We . . . release and forever discharge [third party] and any other person . . . chargeable with responsibility or liability from all claims . . . arising from any act or occurrence up to the present time, and particularly . . . an accident that occurred on or about the 24th day of February, 1989, at or near 5-16 south of Augusta Avenue.
(Emphasis supplied.) The Court of Appeals held that McDowell and the third party were joint tortfeasors and recognized that under Posey:
"[a] valid release of one tortfeasor from liability for a harm, given by the injured person, does not discharge others from the same harm, unless it is agreed that it will discharge them."
(Emphasis supplied.) McDowell v. Lackey, supra, 200 Ga. App. at 507, quoting Posey v. Med. Center-West, supra, 257 Ga. at 59. The court nevertheless held that the release was clear and unambiguous on its face, that no construction was necessary, and that it could not consider any extrinsic evidence, and concluded the document operated to release any and all of Lackey's claims, including that against McDowell. Thus, the Court of Appeals reversed the trial court's denial of McDowell's motion for summary judgment.

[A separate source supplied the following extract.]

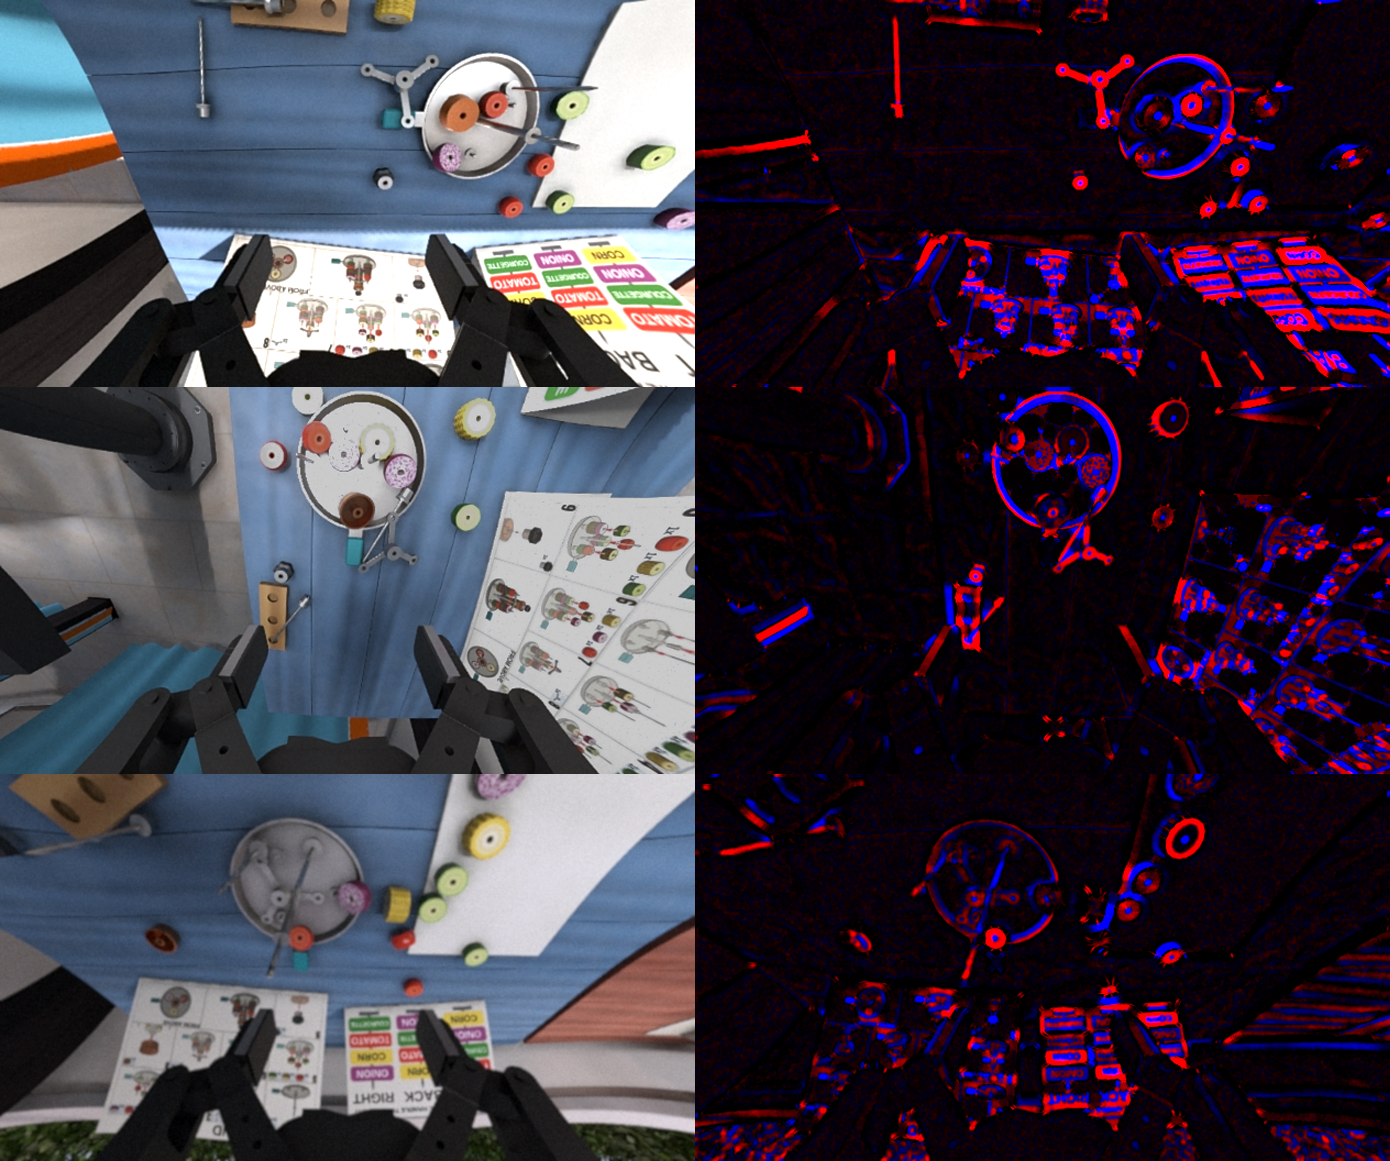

In explaining the phrase, "unless it is agreed that it will discharge them," this court said in Posey:
the intent of the parties to the release regarding its effect may be proven by external evidence as against a third party. One not a party to the release may not object to the external evidence under the parol evidence rule.
Id. at 59. 1 It follows that the Court of Appeals erred in ignoring this language from Posey and looking only within the four corners of the release. 2 Jackson v. Dyches, 200 Ga. App. 174, 175 (407 SE2d 126) (1991). Therefore, we must reverse the judgment of the Court of Appeals because the trial court's refusal to grant summary judgment to McDowell was appropriate under the Posey rule.
We take this opportunity to modify Posey, so as to provide a clearer rule: Only those parties named in the release will be discharged by that instrument. 3 This should eliminate the need to inquire as to the intent of the parties to releases executed after the date of this opinion.
Friedman, Donalson & Phillips, Robert P. Phillips III, Todd A. Hall, for appellant.
1  "[P]arol evidence is always admissible against a stranger to the release. . . ." Williams v. Physicians &c. Community Hosp., 249 Ga. 588, 589 (292 SE2d 705) (1982).
2  While Posey, supra, and Williams v. Physicians &c. Hosp., 249 Ga. 588, 589 (292 SE2d 705) (1982), involved successive tortfeasors, we made clear in Posey that the new rule was intended to apply to all of the hypothetical situations explicated in that opinion. Posey, supra at 57. Accord Jackson v. Dyches, 200 Ga. App. 174, 175, supra.
3  By "named," we mean being identified either by proper name or such other description as leaves no question of the identity of the party released.